Next comes the thaw cooler, where staff place items like fish and shrimp for defrosting, followed by the refrigerated prep room.

The final piece of the walk-in system is the produce refrigerator and the holding area for prepped dishes like the preportioned steampots. This section comprises the smaller section of the L, and its entry is just two to four steps away from the start of the cookline.

The cookline's first section is the crab station, where staff produce crab buckets and steampots. Its location just next to the prepped food storage refrigerator is no accident, explains Jim Fike, regional vice president of operations for Joe's. "Whenever we look to improve processes, we think of it like a pilot in an airplane. [Kitchen staff] are in a small space and everything is within their grasp."

This more efficient layout isn't the only change to the crab station, however. In the legacy Joe's units, crab dishes were rethermalized in steamers. According to Fike, though, over the past few years crab and steampots have grown to account for a much larger percentage of orders at Joe's. Given recovery times, the steamers they had in place struggled to handle the load.

So in the new prototype, the steamers are out, and in are modified pasta cookers, which look and operate almost exactly like fryers. Each cooker in the bank is filled with different bath mixtures, such as different oil-and-water ratios, different seasonings and so on. These pasta cookers, says Fike, boast excellent recovery times. Drop a bag of cold crab and vegetables in, and within 20 seconds the bath will return to its ideal cooking temperature.

In addition to their short recovery times, these new pasta cookers accommodate high demand by rethermalizing food more quickly than steamers. Customers who order a steampot at a new prototype unit can receive their food in less than 10 minutes, roughly half the time it takes using legacy equipment, says Mazany.

In the new prototype's straight-line kitchen design, next to the crab station is one of two small convection ovens, both of which sit above undercounter refrigeration. Kitchen staff use these ovens to produce menu items like crab nachos, stuffed mushrooms and barbecued crab, while the refrigerators hold frozen items like french fries and mozzarella sticks.

Next to the first convection oven is a six-burner sauté station, with undercounter refrigeration, where staff produce such items as mussels for pasta dishes. Adjacent to this is the grill station, where cooks make hamburgers and blacken fish, and the second of the two convection oven/refrigerators.

Next on the hot line is the breading and fry station, where Joe's has instituted another major change. The company has rolled out a bank of high-efficiency fryers. Like the pasta cookers used to rethermalize crab dishes, these fryers boast extremely short recovery times.

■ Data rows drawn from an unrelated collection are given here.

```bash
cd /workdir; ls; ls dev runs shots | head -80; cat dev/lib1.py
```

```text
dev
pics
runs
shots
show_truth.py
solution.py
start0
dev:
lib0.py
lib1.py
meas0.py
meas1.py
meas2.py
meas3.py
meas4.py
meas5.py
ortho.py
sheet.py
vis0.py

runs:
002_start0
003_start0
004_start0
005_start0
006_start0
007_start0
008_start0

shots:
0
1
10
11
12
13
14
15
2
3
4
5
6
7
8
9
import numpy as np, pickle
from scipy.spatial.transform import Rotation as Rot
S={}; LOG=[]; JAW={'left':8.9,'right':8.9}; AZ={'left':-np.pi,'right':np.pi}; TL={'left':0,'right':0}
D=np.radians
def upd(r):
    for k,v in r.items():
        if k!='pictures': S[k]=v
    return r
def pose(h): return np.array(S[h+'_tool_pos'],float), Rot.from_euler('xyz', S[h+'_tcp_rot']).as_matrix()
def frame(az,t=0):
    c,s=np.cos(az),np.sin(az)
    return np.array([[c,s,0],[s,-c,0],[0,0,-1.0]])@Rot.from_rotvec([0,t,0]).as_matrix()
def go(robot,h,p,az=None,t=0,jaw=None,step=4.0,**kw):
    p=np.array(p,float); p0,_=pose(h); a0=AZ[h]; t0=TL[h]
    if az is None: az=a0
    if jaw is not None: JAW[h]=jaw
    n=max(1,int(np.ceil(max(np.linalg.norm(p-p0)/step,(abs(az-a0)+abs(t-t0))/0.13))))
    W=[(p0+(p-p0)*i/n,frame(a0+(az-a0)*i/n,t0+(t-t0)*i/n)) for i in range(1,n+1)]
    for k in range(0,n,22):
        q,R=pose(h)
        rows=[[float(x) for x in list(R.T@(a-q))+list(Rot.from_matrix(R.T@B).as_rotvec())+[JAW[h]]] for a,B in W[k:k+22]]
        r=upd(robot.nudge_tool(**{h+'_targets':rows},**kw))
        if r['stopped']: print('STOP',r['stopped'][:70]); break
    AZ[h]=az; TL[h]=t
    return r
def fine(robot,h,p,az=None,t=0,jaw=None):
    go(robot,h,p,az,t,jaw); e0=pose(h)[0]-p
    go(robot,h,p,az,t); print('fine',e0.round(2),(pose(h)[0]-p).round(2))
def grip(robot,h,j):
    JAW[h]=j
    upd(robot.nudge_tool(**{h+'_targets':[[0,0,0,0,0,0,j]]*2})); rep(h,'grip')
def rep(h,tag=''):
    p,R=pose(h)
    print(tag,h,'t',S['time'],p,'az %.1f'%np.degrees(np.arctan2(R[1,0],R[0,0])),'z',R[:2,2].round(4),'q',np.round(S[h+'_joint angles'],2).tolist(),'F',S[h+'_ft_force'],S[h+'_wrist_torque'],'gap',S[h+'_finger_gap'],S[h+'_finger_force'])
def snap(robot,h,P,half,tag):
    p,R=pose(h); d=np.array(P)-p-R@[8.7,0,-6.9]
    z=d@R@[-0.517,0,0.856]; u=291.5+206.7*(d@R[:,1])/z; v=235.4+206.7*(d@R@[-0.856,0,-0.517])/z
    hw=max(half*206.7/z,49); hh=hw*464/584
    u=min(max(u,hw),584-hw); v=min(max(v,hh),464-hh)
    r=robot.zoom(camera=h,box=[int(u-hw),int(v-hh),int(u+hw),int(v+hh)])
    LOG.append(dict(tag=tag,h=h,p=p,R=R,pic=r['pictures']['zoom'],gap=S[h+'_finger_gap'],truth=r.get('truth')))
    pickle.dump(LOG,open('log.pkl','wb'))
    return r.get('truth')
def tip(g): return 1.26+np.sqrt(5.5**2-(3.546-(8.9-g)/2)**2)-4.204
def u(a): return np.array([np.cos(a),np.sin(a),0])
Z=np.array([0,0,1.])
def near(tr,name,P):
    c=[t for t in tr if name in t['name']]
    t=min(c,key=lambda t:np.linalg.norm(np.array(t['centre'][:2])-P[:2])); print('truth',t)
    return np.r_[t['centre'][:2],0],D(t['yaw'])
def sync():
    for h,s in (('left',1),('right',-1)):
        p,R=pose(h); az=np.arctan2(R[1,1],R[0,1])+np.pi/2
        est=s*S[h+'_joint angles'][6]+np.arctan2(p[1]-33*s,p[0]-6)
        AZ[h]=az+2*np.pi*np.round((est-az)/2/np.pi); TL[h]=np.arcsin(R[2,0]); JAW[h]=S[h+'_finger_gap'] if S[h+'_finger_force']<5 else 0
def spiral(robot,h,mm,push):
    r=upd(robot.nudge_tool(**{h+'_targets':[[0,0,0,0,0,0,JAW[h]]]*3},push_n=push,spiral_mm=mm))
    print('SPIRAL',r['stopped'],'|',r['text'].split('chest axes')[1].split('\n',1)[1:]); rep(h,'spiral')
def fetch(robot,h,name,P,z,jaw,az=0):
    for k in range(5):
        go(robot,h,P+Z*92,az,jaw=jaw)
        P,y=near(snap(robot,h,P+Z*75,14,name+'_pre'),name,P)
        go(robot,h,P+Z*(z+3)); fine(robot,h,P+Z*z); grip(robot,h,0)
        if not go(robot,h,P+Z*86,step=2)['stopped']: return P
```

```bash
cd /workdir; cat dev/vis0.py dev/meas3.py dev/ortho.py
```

This offers several benefits, Mazany explains, including reduced energy usage and more consistent product offerings. In addition, the short recovery times mean each fryer can cook more food over a given period. As a result, the typical new prototype unit has been able to go from six to five fryers.

With the fryer bank marking the end of the cookline, kitchen staff turning 90 degrees face a reach-in refrigerator; another 90 degree turn brings into view the start of a line of worktables, warmers and undercounter refrigeration. These tables represent the pantry station and finishing area, where kitchen staff prep and plate salads and desserts, and add garnishes, sauces and the like to freshly cooked food. Kitchen staff then pass all dishes through a long window to the expediting station.

To help make the operation more efficient, Joe's added a KDS system. While Mazany and Fike acknowledge that the use of such display systems is fairly common in casual dining restaurants, Joe's is using the system to coordinate food production and put out the best possible product.

"The KDS system is smart. We set the cook times," says Fike. "A rib eye cooked to medium takes about seven minutes to cook, and fried shrimp takes about three minutes. If you order one and your friend orders the other, that shrimp order won't even pop up on the fry station's screen until the rib eye is about halfway done. That way, everything is done and ready at the same time." At that point, the expediter will use the display system to assemble and place individual orders on trays for servers to deliver to their tables.

The efficiency improvements found in these new processes combine to offer Joe's an even bigger benefit. The back of the house in Joe's new prototype is on average about 20 percent smaller than in its legacy system. That space is used to add more tables, resulting in increased revenue potential at these locations.

Looking Ahead

Joe's has plans to open roughly 12 to 14 new units in 2013, all of which will follow the new prototype. With approximately 130 units systemwide, however, Mazany indicates there are no plans for a major remodeling or overhaul of Joe's legacy system. Instead, the chain will evaluate smaller ways to leverage the prototype's efficiencies in older units.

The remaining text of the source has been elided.